Esqueceram que comunidade cristã existe para dar uma resposta efetiva às
angústias e esperanças das pessoas e grupos humanos concretos!
Jesus reage
sublinhando, sem meias-palavras, que são eles mesmos que devem cuidar do povo.
Jesus não se importa se eles têm ou não provisões suficientes, e pede que
organizem o povo em comunidades. Depois de se apropriar dos poucos pães e
peixes que os apóstolos guardavam, Jesus, como um pai de família, eleva,
abençoa, parte e dá aos discípulos para que distribuam. É possível que aquela
multidão necessitada fosse gente excluída do judaísmo, gente que não era sequer
considerada pelas autoridades religiosas. Mas é essa gente recebe atenção
prioritária da parte de Jesus, e o mesmo vale para a Igreja de hoje!
Com Jesus,
termina o tempo do “cada um para si” e começa o tempo do convívio, da partilha
e do serviço. Inaugura-se o tempo de comunhão solidária. “Todos comeram e se
saciaram.” Depois que os mais vulneráveis forem servidos, a sobra vai para os
demais! A atenção dos cristãos é inclusiva e universal, mas dá prioridade aos
últimos ou excluídos, e viver a Eucaristia é entrar nesta lógica do dom, da
prioridade dos últimos e dos mais frágeis. Diante deste sacramento não devemos
dizer “se aproxime quem for digno e estiver preparado”, mas “Senhor, eu não sou
digno de participar da tua mesa...”
Santo Tomás de
Aquino diz que na Eucaristia temos o “documento do imenso amor de Cristo pela
humanidade”, e nela “fazemos memória da altíssima caridade que Cristo
demonstrou na sua paixão”. Quando Jesus ordena “façam isso em memória de mim”,
não está instituindo um rito a ser repetido com reverência, mas propondo uma
forma de vida a ser assumida com coerência.

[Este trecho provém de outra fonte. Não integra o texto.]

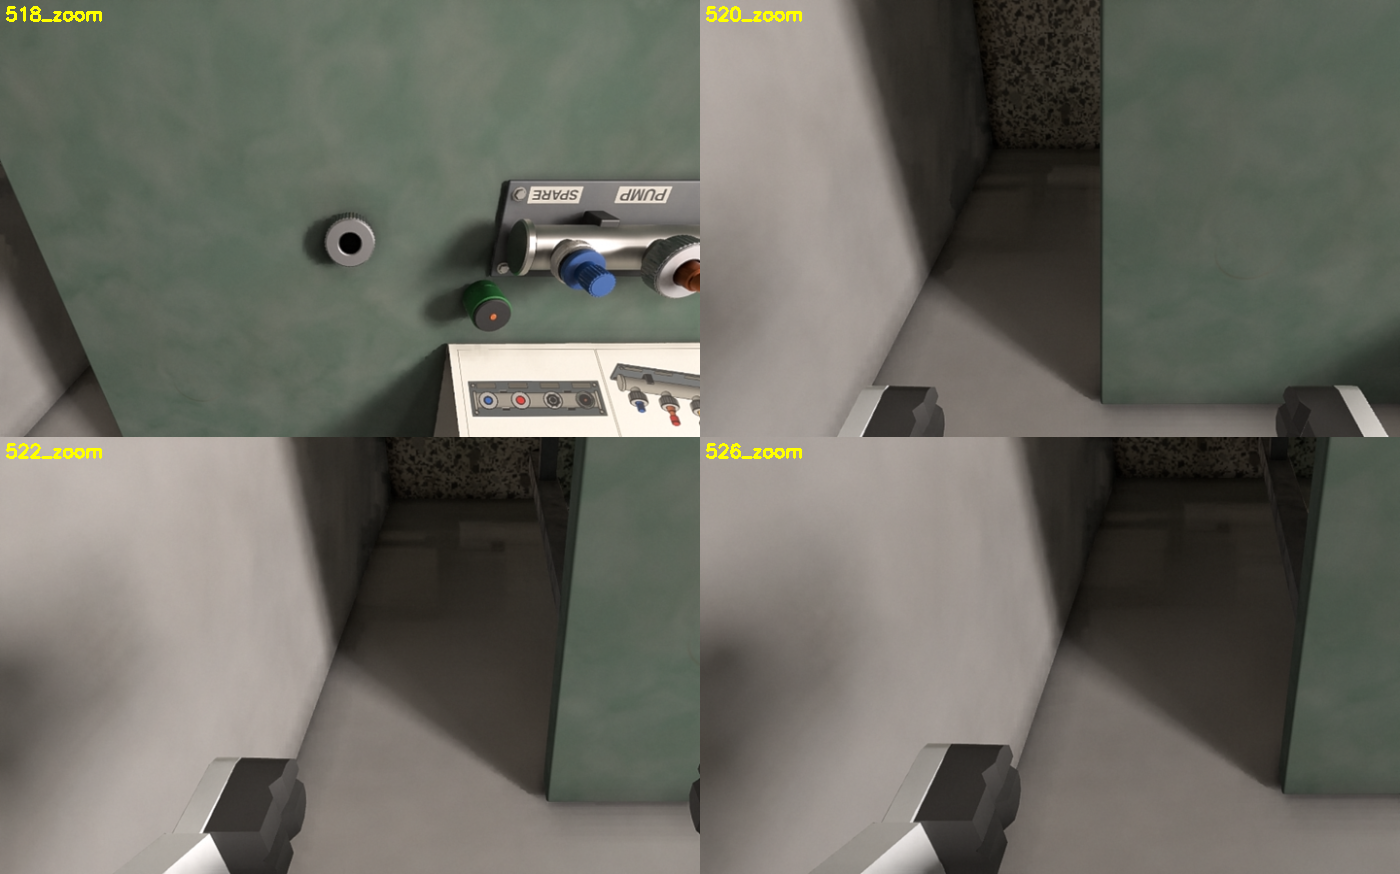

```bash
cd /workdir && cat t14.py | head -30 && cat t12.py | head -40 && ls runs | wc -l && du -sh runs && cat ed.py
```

Por isso, a Eucaristia é um sinal
sacramental que aponta para algo mais profundo e transcendente: em Jesus, Deus
se faz dom por nós, a fim de que a nossa vida adquira forma de dom solidário
pelo próximo.
A questão mais
importante não a presença real de Jesus no pão mas seu caminho de amor
apaixonado e solidário pela humanidade. O ponto crucial não é a
transubstanciação do pão e do vinho mas a presença real e contínua de Cristo em
nossos gestos de partilha e solidariedade. “Vos sois o corpo de Cristo e,
individualmente, sois membros deste corpo”, diz Paulo (1Cor 12,27). A nossa vocação é sermos o corpo histórico de
Cristo no mundo: um corpo feito dom e comunhão, no qual os membros são iguais,
diferentes e reciprocamente solidários, e onde os membros mais frágeis são tratados
com maior atenção.
Jesus de Nazaré, pão para a vida do mundo!
Queremos sair às ruas, movidos por tua sede de comunhão e agradecidos pelo teu
amor-doação. Mas não cantaremos “hóstia branca, no altar consagrada...” ou “queremos
Deus, homens ingratos”, e sim “entra na roda com a gente também! Você é muito
importante! Vem!” E continuaremos: “Muito tempo não dura a verdade nestas
margens estreitas demais. Deus criou a vida para ser sempre mais! Comungar é
tornar-se um perigo... Viemos pra incomodar!” Assim seja! Amém!